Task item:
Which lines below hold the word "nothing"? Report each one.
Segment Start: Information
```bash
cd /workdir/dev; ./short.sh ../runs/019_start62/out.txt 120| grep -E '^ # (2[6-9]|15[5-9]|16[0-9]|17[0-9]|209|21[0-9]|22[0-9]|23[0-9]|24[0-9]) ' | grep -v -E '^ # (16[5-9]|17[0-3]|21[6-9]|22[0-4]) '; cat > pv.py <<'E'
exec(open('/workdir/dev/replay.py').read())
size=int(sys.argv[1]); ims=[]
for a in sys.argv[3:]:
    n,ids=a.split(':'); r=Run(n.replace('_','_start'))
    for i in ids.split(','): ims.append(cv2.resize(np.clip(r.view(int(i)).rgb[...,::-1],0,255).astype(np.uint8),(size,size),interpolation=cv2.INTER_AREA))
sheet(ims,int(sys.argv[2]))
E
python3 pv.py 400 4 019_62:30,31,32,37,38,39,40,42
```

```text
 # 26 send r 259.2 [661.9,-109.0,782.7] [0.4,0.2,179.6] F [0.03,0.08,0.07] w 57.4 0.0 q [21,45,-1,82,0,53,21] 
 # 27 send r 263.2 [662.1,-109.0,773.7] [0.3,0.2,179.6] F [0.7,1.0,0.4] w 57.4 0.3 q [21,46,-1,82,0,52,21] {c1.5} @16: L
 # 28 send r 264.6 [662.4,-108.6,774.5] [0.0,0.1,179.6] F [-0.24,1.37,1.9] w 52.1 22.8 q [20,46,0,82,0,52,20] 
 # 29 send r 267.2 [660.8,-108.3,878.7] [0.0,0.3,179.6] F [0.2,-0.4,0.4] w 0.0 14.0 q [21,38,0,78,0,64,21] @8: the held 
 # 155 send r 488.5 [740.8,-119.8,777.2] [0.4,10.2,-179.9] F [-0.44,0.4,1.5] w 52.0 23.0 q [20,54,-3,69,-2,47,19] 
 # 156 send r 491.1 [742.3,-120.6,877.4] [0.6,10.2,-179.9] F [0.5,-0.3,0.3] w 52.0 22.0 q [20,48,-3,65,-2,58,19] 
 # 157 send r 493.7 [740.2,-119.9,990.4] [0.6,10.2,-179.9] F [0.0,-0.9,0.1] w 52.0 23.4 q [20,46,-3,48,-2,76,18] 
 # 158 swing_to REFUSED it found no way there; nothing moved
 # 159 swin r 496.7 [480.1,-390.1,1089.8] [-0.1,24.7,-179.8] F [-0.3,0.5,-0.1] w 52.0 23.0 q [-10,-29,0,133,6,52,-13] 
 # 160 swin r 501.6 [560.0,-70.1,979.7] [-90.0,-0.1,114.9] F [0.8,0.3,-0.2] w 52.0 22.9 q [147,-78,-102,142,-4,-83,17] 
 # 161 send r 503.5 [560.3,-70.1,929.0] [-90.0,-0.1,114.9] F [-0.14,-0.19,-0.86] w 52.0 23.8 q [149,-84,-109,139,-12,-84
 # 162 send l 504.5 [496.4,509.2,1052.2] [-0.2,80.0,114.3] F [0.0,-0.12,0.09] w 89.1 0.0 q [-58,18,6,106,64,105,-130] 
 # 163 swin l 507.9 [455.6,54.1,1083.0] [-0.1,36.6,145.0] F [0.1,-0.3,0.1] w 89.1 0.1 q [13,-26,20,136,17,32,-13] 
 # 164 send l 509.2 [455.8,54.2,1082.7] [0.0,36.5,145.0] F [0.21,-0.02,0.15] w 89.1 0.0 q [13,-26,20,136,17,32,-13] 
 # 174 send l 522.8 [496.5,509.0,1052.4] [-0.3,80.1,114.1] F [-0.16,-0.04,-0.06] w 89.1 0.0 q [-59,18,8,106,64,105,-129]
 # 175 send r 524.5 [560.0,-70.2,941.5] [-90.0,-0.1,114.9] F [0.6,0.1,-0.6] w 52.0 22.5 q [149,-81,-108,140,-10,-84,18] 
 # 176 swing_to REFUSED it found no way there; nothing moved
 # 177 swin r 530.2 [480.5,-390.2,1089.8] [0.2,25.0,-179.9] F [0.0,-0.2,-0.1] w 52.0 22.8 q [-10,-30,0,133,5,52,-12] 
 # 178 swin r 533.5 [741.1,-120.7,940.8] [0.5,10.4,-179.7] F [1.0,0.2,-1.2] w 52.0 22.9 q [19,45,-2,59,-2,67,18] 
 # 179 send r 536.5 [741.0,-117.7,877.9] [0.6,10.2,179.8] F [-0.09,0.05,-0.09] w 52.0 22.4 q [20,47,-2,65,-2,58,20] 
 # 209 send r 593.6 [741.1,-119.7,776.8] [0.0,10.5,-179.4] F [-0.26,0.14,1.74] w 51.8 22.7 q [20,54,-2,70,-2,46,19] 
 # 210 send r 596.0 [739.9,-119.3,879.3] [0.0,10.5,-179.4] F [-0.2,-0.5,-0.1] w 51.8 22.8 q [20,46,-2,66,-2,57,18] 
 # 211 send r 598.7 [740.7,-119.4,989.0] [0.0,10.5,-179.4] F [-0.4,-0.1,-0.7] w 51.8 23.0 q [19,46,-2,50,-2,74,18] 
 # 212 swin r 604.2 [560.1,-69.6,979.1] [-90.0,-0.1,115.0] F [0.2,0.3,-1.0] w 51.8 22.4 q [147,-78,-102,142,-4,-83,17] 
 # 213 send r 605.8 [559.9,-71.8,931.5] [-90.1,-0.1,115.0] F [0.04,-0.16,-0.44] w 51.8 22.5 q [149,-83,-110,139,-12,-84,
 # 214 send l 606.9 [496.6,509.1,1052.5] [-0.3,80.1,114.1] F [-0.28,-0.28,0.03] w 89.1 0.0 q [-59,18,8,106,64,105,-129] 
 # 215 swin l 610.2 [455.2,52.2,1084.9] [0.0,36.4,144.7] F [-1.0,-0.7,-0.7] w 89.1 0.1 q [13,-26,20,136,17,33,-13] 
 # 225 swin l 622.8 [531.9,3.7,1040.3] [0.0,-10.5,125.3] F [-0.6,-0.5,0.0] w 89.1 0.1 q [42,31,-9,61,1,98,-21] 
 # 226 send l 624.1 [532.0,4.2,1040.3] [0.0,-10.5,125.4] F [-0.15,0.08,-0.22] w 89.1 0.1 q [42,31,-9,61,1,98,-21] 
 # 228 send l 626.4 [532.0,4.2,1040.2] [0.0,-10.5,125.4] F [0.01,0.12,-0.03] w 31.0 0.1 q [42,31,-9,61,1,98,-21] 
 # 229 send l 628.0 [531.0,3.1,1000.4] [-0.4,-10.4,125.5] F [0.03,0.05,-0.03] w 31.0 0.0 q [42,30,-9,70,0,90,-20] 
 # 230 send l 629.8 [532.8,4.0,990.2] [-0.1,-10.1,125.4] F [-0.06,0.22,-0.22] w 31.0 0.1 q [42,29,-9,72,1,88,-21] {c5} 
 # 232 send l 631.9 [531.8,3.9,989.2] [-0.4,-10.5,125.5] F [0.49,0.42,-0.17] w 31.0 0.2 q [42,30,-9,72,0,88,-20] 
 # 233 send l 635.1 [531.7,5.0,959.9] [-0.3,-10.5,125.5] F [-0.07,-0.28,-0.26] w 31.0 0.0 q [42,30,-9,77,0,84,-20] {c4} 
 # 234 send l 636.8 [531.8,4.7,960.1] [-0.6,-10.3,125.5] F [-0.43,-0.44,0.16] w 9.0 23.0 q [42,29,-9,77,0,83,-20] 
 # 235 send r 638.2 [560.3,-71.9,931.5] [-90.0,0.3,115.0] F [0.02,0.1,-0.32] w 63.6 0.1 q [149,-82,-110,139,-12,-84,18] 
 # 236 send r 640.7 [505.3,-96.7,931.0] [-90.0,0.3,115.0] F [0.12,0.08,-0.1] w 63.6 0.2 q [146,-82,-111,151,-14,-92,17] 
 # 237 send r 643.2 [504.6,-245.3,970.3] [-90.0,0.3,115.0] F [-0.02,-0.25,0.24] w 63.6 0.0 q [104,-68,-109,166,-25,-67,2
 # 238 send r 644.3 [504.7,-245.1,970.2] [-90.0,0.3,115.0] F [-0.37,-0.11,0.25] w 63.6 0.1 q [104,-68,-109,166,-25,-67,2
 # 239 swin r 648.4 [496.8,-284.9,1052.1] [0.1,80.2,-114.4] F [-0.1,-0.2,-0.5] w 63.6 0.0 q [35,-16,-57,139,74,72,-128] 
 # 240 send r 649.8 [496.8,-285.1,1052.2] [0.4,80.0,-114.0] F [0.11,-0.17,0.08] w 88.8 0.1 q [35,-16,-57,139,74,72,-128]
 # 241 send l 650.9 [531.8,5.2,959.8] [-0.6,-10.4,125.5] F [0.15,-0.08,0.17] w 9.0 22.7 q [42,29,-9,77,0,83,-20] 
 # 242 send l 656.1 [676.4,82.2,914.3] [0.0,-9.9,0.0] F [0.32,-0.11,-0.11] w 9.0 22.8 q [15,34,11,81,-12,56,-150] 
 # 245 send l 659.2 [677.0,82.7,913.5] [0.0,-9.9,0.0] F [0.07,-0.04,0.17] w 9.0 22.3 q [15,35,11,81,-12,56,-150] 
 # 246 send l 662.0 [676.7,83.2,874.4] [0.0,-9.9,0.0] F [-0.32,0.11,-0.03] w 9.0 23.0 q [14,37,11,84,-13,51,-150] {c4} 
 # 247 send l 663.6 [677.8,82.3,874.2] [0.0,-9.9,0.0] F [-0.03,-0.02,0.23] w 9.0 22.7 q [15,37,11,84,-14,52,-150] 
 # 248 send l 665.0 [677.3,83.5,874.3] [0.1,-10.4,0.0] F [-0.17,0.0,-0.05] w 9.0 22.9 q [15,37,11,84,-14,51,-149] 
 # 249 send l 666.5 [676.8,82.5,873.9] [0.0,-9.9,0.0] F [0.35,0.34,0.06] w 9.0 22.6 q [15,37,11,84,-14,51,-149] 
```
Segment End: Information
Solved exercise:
 # 158 swing_to REFUSED it found no way there; nothing moved
 # 176 swing_to REFUSED it found no way there; nothing moved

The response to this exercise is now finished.